Ellies CEO Wayne Samson. Picture: Russell Roberts
Ellies CEO Wayne Samson. Picture: Russell Roberts

The 2017 financial was "one of the toughest if not the toughest" in the history of Ellies Holdings, according to CEO Wayne Samson.

The company, which began trading in 1979, has struggled in recent years to attract enough consumers wanting to buy satellite television equipment and other expensive consumer electronic devices.

The group unbundled its unprofitable infrastructure business during the previous financial year. Over the past five years, Ellies’s share price has fallen about 98%.

For the 12 months to April, the company reported a headline loss per share of 7.45c and a loss for the year of R249m.

Samson said the company had been repositioned to focus on consumer goods as opposed to larger commercial and infrastructure work.

"Nonetheless, we managed to maintain revenue at approximately R1.3bn, despite the top-line pressures and the difficulty in operating in an import-driven inflationary environment, coupled with the depressed macroeconomic environment and the significant restructuring of our business."

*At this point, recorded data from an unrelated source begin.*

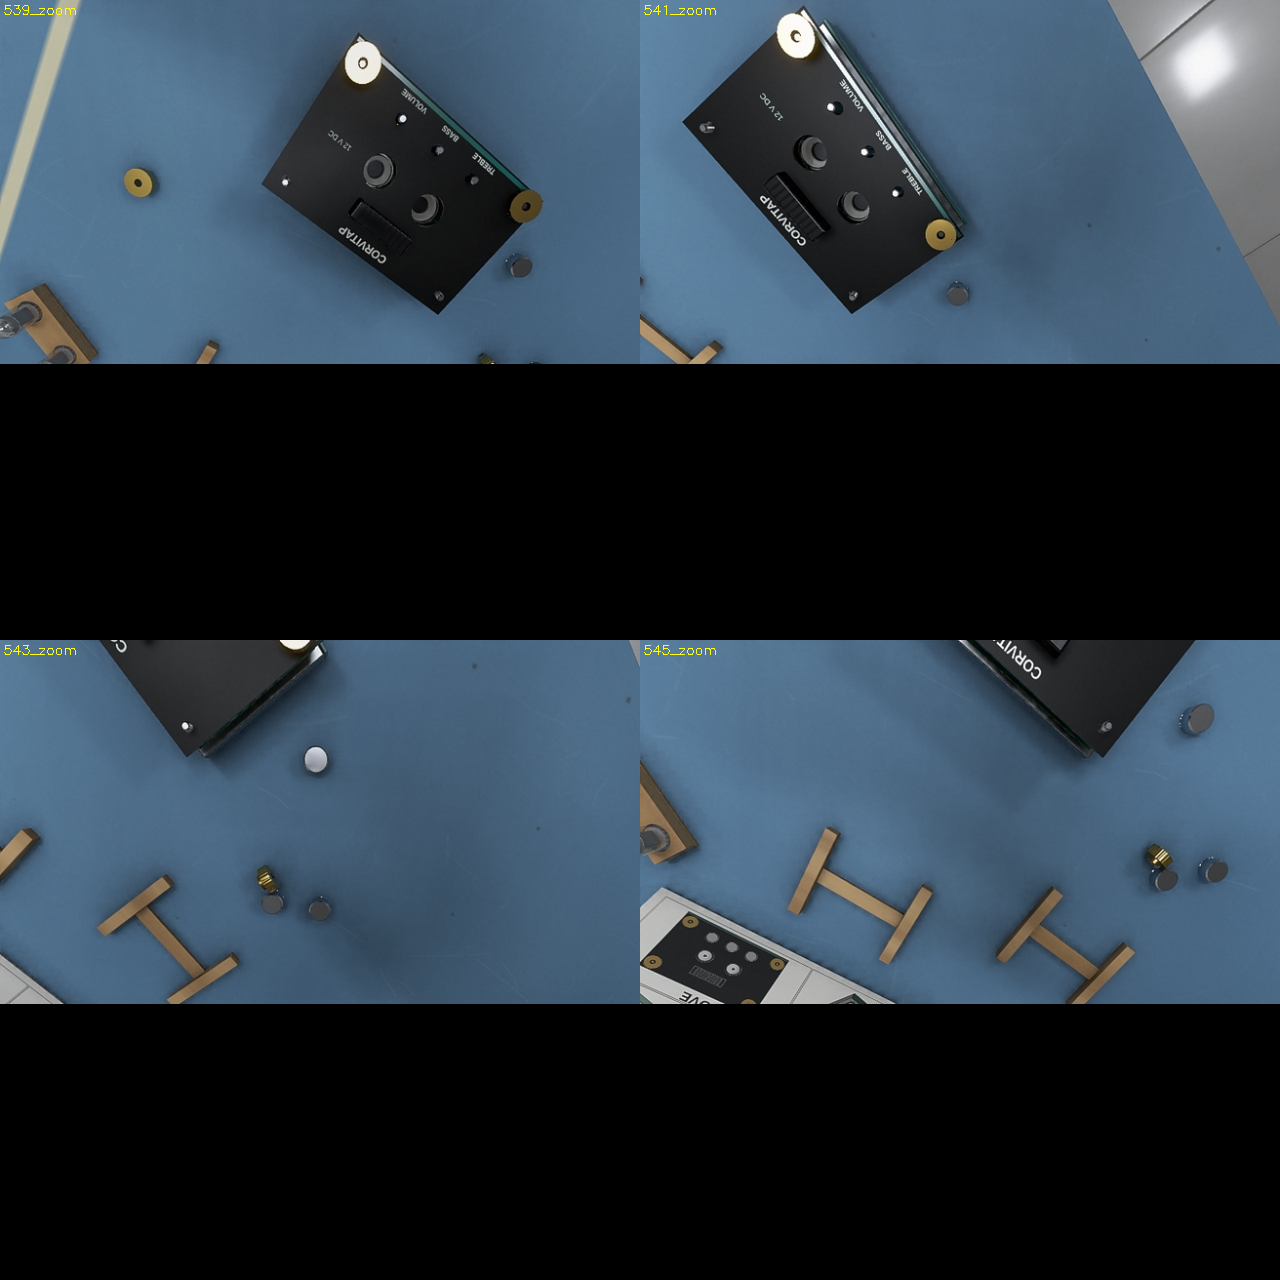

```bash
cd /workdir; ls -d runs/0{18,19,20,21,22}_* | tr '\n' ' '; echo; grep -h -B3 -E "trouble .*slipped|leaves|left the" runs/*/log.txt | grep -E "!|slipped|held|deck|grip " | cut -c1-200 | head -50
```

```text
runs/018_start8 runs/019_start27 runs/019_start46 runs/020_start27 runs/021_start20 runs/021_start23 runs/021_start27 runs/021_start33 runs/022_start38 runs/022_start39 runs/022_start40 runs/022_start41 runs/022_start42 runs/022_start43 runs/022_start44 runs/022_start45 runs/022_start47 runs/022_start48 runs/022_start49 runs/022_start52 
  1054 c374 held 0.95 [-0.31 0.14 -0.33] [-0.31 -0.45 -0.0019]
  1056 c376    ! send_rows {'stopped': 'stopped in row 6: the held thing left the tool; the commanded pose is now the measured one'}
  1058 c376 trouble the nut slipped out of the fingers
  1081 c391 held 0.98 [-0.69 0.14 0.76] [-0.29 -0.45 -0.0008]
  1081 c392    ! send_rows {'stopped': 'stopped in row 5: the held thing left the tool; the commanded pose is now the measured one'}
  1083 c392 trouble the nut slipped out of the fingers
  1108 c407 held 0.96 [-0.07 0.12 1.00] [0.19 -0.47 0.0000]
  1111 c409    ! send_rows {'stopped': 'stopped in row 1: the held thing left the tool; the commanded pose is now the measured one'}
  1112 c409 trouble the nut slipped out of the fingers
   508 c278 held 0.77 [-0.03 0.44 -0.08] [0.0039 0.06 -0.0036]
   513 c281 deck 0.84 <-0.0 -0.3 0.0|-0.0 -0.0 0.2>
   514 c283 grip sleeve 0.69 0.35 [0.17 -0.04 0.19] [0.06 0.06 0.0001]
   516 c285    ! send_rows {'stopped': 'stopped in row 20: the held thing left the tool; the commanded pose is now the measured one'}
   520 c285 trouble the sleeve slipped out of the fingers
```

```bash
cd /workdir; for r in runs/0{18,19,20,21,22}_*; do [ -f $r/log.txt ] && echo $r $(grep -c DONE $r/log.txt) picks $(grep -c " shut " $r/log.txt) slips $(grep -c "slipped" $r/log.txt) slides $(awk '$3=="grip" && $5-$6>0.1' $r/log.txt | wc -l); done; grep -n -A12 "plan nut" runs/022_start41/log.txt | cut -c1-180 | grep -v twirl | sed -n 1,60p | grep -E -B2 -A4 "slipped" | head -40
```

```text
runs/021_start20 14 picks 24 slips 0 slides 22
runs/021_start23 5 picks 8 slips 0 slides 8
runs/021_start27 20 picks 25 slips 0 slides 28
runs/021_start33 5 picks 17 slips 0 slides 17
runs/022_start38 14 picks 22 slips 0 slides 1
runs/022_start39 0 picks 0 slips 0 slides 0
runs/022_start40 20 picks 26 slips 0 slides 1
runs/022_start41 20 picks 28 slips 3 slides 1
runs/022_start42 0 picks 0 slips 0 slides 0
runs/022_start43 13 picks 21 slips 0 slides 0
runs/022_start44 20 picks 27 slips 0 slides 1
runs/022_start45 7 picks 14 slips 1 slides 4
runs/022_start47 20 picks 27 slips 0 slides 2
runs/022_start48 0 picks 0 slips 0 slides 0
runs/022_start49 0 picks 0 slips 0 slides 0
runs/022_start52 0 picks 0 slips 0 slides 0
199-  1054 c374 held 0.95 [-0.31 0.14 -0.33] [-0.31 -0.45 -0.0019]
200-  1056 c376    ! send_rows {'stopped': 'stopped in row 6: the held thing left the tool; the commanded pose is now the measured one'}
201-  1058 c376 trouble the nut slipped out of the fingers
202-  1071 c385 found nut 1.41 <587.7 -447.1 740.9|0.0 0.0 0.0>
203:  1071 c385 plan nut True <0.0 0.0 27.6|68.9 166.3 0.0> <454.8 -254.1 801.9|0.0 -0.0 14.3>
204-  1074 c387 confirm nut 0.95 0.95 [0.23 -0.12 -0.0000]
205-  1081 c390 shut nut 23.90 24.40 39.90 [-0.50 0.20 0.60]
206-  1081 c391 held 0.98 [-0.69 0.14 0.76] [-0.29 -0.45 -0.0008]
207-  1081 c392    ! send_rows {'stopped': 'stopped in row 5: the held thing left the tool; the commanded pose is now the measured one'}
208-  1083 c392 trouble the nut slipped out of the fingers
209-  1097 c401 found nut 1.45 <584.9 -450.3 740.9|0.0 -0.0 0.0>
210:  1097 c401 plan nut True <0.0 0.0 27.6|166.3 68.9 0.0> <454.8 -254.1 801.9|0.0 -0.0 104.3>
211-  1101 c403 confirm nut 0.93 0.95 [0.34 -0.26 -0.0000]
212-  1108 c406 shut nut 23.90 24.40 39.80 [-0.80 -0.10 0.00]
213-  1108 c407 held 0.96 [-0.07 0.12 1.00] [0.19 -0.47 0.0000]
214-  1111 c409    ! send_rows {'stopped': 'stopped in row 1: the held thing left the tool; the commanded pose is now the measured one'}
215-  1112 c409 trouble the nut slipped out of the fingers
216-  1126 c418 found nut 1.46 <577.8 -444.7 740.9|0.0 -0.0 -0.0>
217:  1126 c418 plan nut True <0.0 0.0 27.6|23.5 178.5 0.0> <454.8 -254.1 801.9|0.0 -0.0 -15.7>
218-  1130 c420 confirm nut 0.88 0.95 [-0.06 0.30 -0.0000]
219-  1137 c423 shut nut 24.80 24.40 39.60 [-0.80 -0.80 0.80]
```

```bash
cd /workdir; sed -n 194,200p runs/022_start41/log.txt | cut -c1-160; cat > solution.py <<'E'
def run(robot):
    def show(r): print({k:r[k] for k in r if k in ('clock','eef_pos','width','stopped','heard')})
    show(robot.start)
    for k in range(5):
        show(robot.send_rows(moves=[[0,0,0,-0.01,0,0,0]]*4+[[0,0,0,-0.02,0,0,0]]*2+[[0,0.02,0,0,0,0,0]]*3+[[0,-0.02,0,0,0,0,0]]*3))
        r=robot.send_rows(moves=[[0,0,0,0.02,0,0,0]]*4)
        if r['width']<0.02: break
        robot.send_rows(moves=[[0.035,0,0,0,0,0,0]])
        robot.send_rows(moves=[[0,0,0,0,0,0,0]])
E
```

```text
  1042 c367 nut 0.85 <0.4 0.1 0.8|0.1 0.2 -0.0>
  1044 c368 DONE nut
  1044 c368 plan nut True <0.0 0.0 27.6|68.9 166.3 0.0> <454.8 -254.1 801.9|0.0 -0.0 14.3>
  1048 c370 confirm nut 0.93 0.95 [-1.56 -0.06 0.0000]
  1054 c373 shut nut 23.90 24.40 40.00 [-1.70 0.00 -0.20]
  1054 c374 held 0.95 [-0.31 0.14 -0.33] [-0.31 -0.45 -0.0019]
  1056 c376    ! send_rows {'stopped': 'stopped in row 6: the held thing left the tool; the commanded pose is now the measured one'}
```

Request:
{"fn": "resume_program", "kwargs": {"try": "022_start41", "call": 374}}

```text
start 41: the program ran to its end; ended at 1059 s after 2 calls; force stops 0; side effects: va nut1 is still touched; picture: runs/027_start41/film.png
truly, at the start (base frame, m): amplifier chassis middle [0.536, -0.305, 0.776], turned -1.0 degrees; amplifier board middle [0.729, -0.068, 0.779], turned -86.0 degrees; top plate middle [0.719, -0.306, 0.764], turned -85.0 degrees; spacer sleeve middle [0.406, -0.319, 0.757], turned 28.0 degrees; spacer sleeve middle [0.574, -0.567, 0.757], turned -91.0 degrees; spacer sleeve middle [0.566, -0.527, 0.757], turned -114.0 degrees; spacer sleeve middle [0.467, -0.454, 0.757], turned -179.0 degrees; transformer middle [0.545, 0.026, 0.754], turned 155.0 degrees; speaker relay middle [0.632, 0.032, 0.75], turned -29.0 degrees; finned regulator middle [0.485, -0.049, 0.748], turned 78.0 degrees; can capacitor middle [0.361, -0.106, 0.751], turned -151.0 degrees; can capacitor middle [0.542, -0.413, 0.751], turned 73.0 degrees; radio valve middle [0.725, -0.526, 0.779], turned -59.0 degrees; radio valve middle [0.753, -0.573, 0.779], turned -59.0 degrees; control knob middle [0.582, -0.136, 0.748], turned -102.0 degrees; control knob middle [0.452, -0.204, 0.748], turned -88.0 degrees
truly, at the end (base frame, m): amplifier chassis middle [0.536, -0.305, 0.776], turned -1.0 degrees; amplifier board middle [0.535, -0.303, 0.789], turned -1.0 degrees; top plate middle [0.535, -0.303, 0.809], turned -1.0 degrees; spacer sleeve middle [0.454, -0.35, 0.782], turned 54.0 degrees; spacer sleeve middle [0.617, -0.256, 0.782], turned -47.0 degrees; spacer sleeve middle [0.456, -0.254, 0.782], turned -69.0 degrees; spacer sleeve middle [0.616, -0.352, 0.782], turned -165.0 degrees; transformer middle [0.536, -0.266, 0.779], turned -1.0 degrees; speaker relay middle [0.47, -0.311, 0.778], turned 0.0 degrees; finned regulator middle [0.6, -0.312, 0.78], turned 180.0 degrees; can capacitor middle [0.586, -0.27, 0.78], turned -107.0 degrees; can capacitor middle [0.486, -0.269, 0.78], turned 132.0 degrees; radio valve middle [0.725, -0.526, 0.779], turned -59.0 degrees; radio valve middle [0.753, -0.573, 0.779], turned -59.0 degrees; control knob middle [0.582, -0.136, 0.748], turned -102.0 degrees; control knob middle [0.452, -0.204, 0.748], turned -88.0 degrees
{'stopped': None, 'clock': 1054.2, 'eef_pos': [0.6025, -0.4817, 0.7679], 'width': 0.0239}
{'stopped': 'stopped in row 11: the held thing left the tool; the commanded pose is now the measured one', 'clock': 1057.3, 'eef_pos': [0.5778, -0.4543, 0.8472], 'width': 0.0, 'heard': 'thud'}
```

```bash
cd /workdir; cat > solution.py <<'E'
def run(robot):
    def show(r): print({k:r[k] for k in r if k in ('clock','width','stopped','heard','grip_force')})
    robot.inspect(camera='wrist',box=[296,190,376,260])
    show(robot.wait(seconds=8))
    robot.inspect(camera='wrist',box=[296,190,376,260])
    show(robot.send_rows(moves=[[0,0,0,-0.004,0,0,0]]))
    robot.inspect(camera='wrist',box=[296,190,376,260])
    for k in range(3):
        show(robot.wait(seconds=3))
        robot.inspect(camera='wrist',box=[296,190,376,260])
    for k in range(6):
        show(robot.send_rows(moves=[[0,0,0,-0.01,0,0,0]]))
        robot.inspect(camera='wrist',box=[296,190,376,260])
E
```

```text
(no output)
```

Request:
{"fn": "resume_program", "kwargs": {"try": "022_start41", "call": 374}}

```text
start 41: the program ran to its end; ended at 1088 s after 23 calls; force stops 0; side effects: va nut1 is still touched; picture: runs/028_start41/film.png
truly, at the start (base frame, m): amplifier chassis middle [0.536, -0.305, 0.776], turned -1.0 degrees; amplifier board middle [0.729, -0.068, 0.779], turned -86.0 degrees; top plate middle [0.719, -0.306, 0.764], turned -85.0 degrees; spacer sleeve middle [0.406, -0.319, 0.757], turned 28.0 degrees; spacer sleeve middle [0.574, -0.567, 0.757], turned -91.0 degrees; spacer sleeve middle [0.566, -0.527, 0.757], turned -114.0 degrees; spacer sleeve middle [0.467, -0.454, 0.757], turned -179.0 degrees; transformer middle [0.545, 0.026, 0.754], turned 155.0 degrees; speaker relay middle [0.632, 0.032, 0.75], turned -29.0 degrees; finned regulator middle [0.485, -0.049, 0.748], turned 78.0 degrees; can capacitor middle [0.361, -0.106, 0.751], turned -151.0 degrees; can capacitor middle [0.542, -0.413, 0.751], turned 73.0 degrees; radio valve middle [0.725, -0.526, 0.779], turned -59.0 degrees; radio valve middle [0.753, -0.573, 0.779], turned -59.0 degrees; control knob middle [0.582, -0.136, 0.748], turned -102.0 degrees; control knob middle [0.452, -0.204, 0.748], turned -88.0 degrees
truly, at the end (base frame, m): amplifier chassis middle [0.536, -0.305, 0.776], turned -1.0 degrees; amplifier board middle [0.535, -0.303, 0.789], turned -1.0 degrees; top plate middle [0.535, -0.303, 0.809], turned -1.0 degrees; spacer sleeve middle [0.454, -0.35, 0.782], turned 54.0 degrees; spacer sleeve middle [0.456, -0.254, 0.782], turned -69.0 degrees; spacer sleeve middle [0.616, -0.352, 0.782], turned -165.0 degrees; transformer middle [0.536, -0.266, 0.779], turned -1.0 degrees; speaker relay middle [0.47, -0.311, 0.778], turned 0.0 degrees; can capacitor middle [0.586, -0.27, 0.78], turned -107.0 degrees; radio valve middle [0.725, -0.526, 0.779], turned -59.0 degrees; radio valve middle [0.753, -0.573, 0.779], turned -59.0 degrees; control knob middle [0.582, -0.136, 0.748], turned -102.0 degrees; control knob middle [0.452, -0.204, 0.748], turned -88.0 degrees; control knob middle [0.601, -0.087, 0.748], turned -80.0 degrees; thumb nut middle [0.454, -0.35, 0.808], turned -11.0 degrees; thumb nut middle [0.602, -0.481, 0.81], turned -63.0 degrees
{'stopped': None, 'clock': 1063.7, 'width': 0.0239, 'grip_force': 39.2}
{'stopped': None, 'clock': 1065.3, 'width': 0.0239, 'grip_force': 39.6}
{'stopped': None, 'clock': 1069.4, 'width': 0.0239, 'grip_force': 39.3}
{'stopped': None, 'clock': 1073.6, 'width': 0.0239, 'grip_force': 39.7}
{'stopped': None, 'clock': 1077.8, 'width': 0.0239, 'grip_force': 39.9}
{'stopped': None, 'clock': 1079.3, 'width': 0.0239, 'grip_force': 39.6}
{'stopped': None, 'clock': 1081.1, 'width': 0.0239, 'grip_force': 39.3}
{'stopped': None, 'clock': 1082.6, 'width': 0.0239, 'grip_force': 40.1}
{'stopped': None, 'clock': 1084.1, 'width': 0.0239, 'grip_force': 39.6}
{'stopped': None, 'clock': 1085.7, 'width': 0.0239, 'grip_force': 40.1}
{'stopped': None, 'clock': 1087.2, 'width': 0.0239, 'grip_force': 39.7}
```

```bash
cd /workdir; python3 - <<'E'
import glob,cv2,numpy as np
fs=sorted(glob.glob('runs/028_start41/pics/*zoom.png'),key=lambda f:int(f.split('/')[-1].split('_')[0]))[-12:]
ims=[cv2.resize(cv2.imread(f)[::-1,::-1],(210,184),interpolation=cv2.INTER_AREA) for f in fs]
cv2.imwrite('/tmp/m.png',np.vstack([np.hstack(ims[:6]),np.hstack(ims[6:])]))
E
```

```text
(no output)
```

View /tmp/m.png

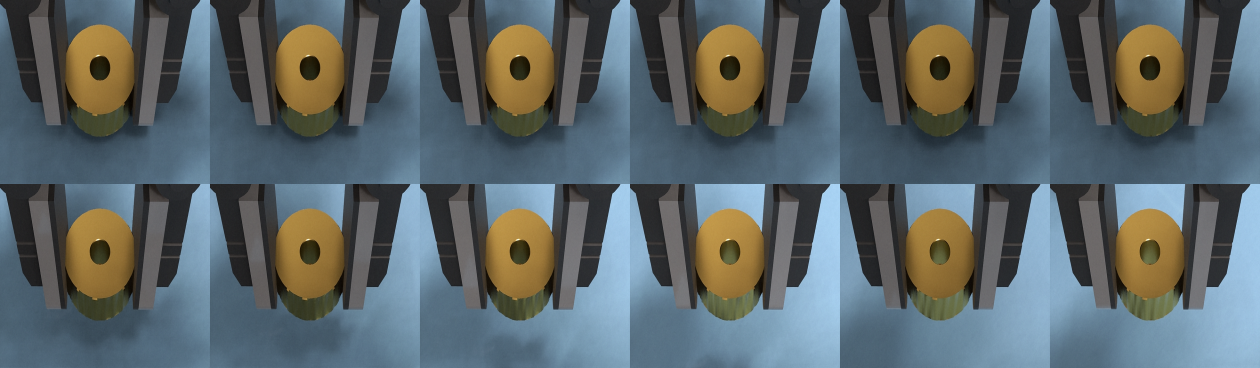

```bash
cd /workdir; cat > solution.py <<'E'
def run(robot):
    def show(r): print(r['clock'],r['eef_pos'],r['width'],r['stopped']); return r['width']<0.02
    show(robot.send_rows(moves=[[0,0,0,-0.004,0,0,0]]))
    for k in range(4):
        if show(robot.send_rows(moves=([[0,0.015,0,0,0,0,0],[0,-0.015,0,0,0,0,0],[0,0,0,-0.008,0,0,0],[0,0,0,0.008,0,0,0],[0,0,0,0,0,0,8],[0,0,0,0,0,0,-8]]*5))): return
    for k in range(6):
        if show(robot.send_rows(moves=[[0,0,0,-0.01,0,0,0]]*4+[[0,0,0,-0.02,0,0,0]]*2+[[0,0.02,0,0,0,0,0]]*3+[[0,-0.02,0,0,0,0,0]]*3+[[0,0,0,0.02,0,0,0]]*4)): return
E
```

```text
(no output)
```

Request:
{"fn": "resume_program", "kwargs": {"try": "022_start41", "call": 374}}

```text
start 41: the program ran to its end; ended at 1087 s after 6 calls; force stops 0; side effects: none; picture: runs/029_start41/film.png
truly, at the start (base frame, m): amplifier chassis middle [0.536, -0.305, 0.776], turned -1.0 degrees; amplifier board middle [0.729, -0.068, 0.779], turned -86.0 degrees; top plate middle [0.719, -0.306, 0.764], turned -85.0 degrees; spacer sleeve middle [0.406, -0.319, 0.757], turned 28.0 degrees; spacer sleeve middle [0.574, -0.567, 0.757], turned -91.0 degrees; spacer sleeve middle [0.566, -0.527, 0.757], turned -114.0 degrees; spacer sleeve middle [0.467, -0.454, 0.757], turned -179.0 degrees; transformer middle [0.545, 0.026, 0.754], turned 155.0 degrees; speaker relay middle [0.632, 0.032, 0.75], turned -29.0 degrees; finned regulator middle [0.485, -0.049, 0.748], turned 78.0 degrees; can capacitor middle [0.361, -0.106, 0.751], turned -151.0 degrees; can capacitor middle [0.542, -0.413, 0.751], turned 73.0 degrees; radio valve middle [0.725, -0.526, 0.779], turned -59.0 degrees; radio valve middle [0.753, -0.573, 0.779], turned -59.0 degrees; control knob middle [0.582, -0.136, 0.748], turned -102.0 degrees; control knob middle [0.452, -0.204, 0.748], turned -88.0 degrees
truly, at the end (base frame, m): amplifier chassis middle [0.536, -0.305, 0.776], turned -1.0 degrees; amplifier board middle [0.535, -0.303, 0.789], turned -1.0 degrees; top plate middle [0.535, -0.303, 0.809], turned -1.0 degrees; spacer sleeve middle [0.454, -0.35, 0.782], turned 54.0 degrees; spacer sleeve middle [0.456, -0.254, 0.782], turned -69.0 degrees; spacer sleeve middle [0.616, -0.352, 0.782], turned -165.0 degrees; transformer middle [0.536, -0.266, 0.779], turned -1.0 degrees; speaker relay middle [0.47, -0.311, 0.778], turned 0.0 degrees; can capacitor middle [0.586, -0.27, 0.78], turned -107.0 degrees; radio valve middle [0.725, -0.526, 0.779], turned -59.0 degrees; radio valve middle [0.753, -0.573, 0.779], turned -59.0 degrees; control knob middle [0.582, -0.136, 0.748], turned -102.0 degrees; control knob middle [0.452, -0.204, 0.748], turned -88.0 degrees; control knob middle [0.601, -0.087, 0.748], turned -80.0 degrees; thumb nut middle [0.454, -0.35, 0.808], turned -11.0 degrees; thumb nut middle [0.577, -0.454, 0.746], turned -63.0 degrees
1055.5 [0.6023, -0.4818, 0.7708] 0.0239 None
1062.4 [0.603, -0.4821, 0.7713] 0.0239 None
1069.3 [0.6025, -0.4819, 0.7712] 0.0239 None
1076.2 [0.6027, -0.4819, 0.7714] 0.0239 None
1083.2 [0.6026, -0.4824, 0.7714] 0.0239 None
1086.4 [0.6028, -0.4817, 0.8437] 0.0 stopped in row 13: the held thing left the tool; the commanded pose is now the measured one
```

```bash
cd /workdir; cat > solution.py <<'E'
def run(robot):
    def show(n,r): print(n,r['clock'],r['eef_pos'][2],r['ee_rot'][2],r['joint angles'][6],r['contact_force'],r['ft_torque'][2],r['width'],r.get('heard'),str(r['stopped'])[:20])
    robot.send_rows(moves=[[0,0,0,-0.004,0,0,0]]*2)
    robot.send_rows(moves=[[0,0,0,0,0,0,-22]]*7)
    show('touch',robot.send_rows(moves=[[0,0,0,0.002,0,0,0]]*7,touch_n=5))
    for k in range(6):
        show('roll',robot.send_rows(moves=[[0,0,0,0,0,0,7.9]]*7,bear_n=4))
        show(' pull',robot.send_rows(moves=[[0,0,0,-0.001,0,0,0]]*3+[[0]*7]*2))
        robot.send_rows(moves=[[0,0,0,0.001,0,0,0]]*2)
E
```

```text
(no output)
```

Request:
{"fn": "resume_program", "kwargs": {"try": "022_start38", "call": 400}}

The unwinding of the infrastructure segment had been put into effect during the previous financial year in an effort to "de-risk the group", Samson said. The winding up of this segment had the biggest bearing on the results for the year under review, he said. This included a R178.7m net loss recognised in the financial year for companies that were deconsolidated.

The only operating company in the infrastructure division held on the balance sheet at year end was Botjheng Water, which incurred a cost of R17.5m for a performance guarantee that was presented on it.